Nick Kyrgios snaps back after being branded “evil” and “a bully” by Stefanos Tsitsipas

Kevin Palmer
Nick Kyrgios
Nick Kyrgios

The main interview room at Wimbledon was packed for late night press conferences that threatened to deliver so much – and we were not disappointed as Stefanos Tsitsipas and Nick Kyrgios traded bitter verbal blows.

After an epic Wimbledon round clash on Court No.1 ended with a  6-7 (2) 6-4 6-3 7-6 (7) victory for Kyrgios, a match laced with tense exchanges between the two players was always likely to throw up some feisty post-match comments.

Yet what was served up as the Greek player entered the media room first took the breath away, as he branded Kyrgios “evil” and “a bully” in explosive comments that drew murmurs from all present.

Tsitsipas went further as he called for tennis players to unite in a bid to halt Kyrgios’ behaviour, in comments that were always likely to draw a response from the bullish Aussie.

“I wish we could all come together and put a rule in place,” declared the 23-year-old.

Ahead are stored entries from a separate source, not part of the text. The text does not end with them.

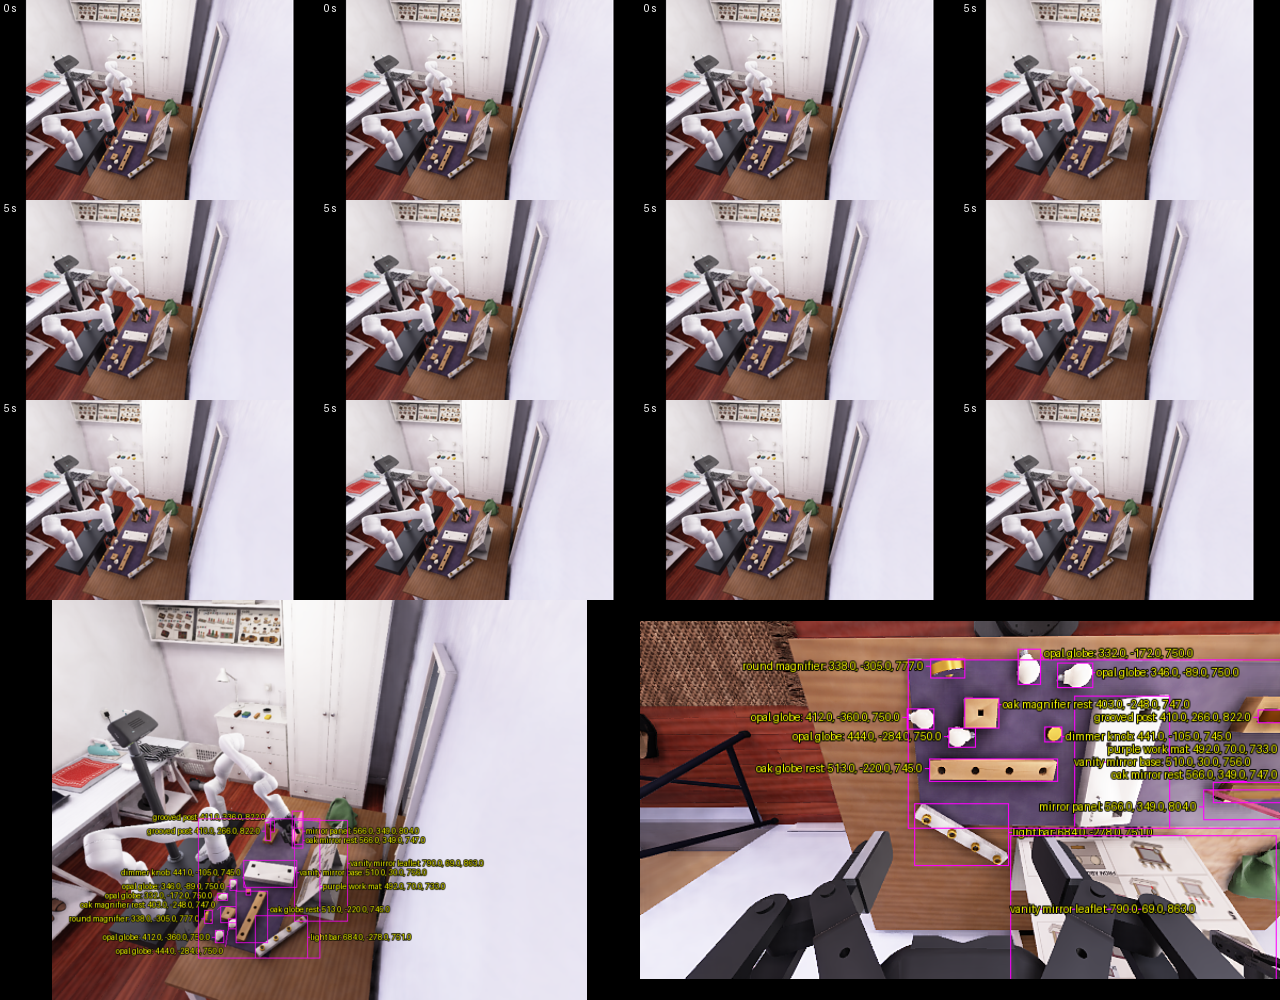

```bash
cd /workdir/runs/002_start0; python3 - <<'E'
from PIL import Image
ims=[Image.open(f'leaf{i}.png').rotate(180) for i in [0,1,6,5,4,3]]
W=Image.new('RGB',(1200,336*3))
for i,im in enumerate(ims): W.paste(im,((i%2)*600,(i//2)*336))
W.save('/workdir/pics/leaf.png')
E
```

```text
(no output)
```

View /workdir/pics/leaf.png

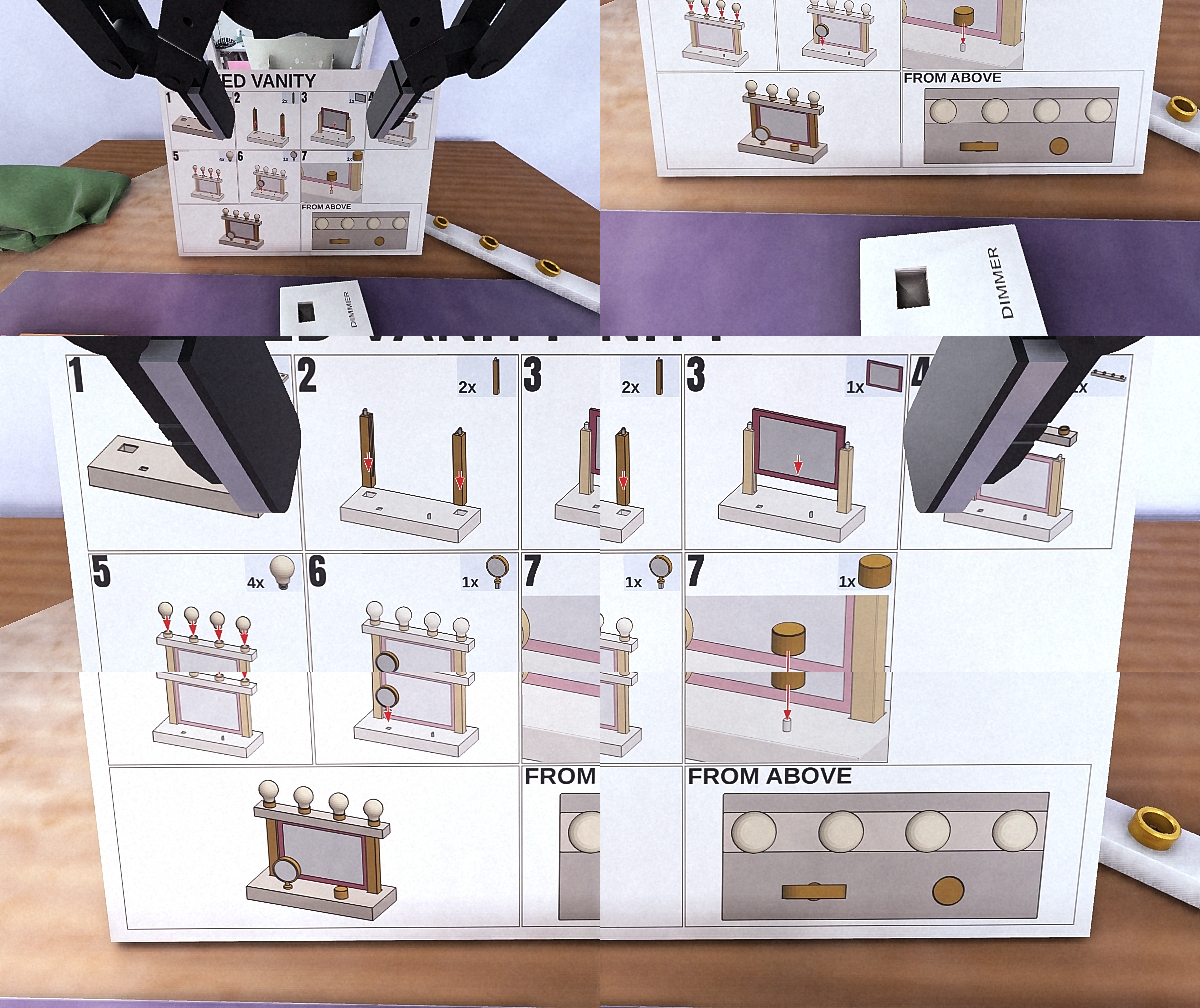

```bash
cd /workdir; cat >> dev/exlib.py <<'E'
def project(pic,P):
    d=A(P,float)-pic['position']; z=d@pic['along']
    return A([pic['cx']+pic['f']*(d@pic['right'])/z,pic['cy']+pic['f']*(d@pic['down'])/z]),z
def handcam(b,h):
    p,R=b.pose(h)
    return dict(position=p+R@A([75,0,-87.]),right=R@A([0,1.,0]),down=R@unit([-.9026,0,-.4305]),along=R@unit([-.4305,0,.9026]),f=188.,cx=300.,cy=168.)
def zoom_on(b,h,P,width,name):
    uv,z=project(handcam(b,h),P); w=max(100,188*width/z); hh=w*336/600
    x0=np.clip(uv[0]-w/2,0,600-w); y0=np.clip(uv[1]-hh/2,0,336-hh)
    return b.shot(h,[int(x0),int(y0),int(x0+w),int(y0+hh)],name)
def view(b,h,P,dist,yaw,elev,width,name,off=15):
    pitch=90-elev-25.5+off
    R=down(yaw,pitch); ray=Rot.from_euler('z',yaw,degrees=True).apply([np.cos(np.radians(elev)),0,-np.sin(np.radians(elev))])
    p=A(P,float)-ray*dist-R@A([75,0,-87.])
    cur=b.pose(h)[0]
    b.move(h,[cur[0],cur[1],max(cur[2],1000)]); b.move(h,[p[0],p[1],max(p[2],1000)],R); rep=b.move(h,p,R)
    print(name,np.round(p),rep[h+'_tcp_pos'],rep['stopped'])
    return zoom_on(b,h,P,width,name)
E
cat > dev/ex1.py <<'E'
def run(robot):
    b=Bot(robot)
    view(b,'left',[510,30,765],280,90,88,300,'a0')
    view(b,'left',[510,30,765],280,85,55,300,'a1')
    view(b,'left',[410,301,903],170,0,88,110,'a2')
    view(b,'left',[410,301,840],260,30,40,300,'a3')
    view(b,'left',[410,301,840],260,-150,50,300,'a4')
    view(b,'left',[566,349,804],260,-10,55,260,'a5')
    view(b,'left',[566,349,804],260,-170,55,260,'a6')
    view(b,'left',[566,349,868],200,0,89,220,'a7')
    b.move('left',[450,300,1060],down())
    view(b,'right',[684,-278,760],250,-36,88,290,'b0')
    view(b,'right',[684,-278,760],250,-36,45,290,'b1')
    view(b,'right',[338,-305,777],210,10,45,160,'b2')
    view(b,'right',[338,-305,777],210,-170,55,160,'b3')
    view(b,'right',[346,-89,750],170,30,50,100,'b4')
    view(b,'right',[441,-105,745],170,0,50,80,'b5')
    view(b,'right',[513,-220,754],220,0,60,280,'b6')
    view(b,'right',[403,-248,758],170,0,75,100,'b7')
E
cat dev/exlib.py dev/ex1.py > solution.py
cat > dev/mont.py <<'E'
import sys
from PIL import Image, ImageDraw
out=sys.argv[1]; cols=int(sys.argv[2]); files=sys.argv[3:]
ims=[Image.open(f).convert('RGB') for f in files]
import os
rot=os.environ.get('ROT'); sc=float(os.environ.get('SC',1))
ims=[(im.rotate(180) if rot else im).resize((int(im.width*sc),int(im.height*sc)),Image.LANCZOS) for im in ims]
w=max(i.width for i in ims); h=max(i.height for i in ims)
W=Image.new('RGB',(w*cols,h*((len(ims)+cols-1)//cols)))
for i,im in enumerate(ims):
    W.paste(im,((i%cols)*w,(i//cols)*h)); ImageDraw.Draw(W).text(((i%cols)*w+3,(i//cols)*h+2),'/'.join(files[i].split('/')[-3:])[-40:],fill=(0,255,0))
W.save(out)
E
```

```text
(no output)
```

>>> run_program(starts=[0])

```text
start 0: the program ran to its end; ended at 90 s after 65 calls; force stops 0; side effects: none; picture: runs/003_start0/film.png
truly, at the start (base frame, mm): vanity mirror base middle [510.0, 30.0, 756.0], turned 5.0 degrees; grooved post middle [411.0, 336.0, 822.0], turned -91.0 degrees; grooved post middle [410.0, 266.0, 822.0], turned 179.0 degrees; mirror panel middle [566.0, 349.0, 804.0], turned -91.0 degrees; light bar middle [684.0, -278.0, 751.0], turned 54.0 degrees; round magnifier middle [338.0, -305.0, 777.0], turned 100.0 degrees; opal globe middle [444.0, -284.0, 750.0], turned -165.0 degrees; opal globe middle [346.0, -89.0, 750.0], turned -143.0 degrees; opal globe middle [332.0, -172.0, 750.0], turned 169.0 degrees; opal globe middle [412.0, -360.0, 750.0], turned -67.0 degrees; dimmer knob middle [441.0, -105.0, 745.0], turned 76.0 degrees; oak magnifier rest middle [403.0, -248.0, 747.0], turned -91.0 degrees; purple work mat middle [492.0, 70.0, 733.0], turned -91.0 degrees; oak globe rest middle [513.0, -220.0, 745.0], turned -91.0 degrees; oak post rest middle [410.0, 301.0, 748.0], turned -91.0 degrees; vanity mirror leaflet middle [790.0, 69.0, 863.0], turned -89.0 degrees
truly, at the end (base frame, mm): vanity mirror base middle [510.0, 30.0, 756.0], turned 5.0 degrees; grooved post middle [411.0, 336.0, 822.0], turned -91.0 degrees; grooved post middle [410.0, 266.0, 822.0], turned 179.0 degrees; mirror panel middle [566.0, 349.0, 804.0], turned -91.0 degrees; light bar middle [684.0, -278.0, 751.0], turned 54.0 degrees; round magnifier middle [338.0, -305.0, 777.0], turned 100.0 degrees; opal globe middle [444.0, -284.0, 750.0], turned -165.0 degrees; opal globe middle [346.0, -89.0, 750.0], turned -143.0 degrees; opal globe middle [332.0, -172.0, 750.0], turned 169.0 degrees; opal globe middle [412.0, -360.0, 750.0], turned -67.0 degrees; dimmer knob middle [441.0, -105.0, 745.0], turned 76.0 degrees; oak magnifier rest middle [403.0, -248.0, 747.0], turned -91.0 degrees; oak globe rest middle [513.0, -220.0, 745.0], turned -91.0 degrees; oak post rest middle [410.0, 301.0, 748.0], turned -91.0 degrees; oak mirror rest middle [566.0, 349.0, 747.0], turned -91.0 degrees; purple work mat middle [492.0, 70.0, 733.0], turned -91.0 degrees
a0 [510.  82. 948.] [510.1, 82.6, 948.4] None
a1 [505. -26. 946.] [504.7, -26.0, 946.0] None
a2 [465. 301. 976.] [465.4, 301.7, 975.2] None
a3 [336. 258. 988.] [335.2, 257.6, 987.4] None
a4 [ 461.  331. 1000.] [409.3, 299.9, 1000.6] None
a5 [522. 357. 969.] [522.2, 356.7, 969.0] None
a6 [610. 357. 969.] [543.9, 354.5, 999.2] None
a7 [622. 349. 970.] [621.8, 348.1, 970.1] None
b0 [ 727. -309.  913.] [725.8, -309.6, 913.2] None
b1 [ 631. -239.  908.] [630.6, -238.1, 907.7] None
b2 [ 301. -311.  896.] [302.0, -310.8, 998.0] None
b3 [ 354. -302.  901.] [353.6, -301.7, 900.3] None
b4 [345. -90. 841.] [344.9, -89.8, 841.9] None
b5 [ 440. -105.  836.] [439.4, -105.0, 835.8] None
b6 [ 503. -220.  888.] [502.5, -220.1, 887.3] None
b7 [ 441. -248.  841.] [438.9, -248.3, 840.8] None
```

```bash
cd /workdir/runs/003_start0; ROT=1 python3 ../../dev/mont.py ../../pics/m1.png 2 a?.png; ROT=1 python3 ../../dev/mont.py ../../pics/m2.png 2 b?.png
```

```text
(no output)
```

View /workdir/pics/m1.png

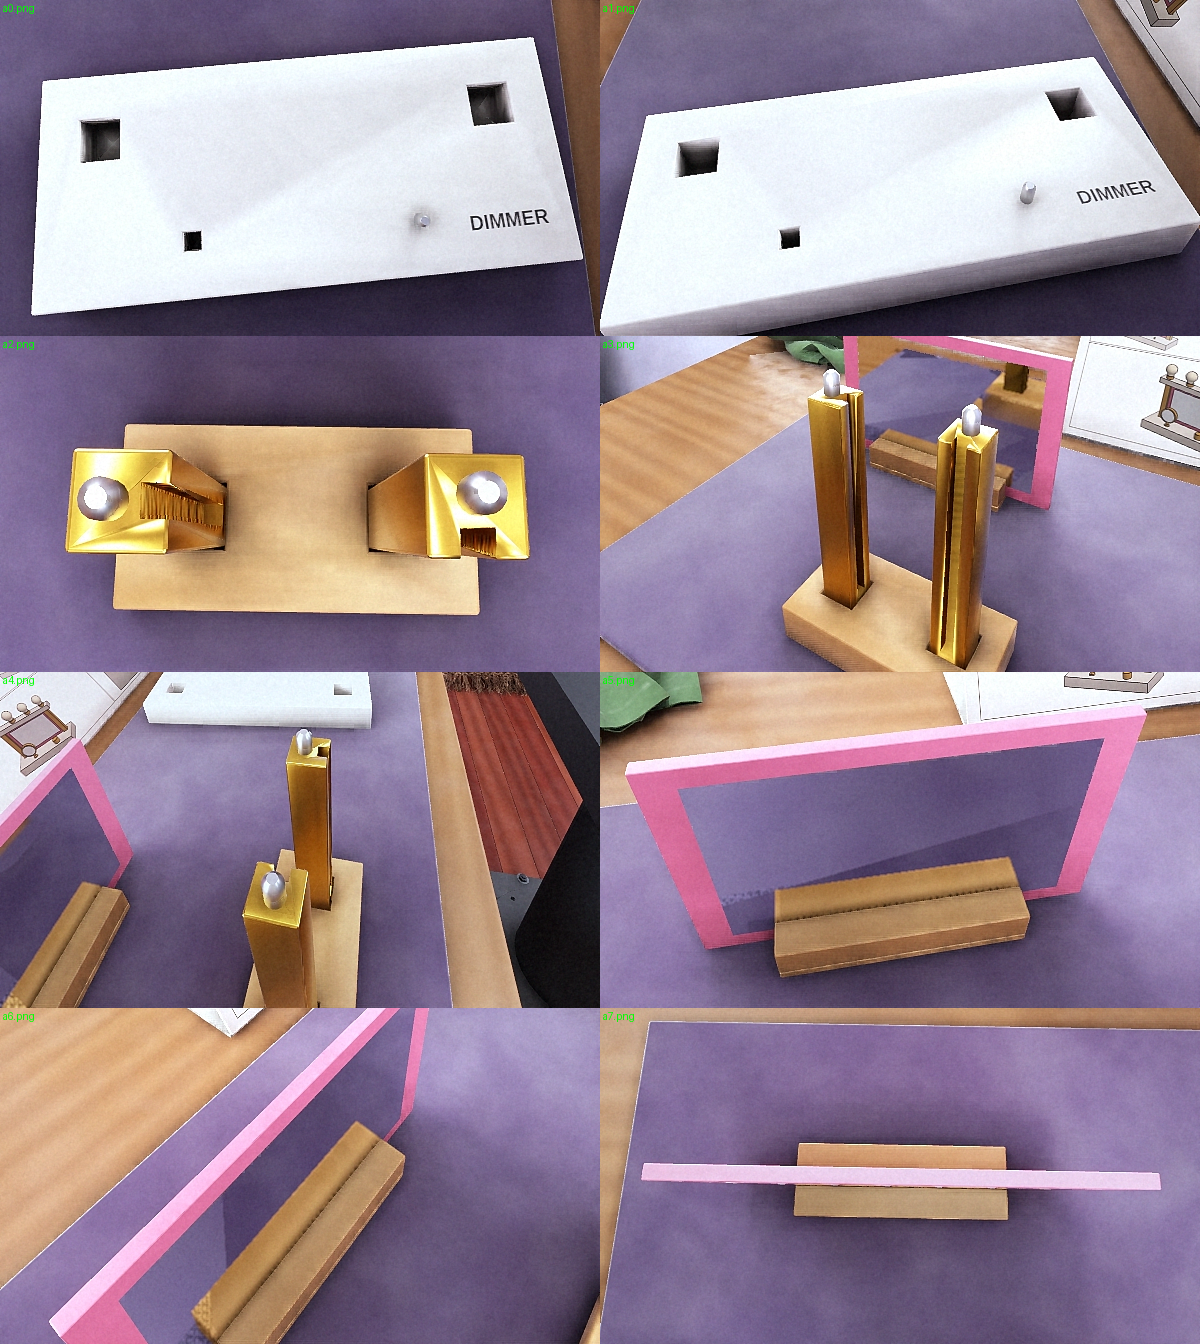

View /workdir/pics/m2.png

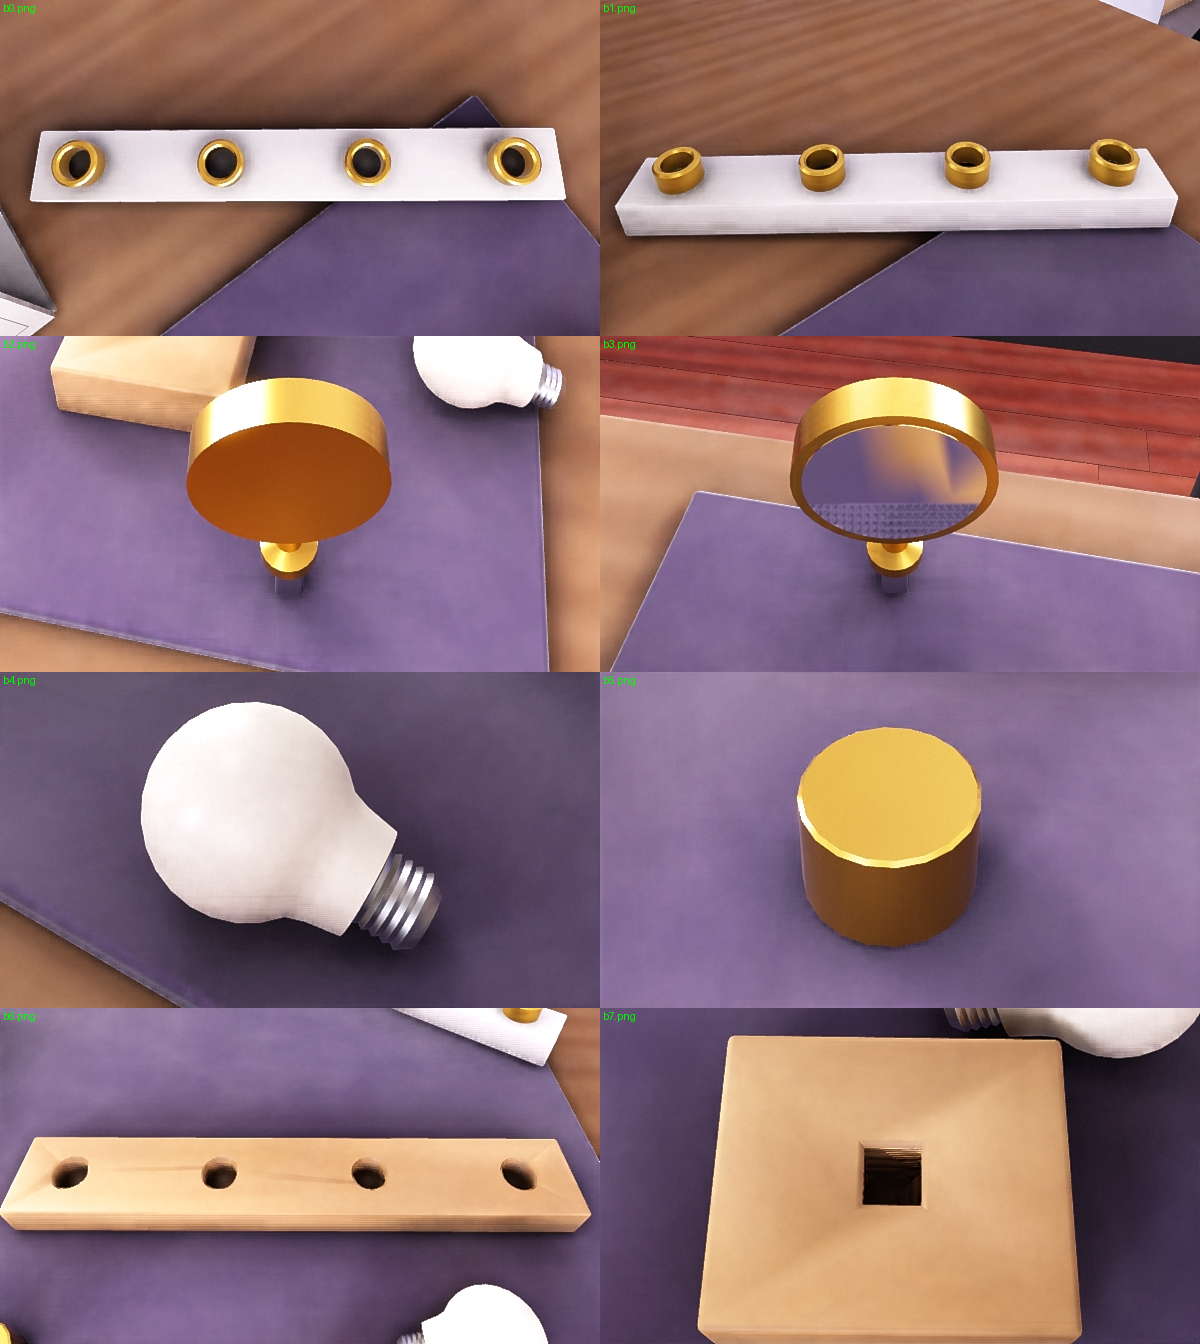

“I don’t know. Something about talking. Why would you be talking while you’re playing? It makes no sense. You are out there to do your job. Tennis is the most important thing that we are doing out there.

“Every single point that I played today I feel like there was something going on on the other side of the net.

“I’m not trying to be distracted by that, because I know it might be intentional. And that’s his way of manipulating the opponent and making you feel distracted, in a way.

“There is no other player that does this. There is no other player that is so upset and frustrated all the time with something. It triggers it so easy and so fast.

“I really hope all us players can come up with something and make this a cleaner version of our sport, have this kind of behaviour not accepted, not allowed, not tolerated, and move on better.”

Tsitsipas, who shared a frosty handshake with his bitter rival at the end, added: “It’s constant bullying, that’s what he does. He bullies the opponents.

“He was probably a bully at school himself. I don’t like bullies. I don’t like people that put other people down.

“He has some good traits in his character, as well. But he also has a very evil side to him, which if it’s exposed, it can really do a lot of harm and bad to the people around him.

“The handshake part, ‘well deserved, well done for the great match’, for sure, I need to congratulate my opponent. It’s a thing I have been doing my entire life.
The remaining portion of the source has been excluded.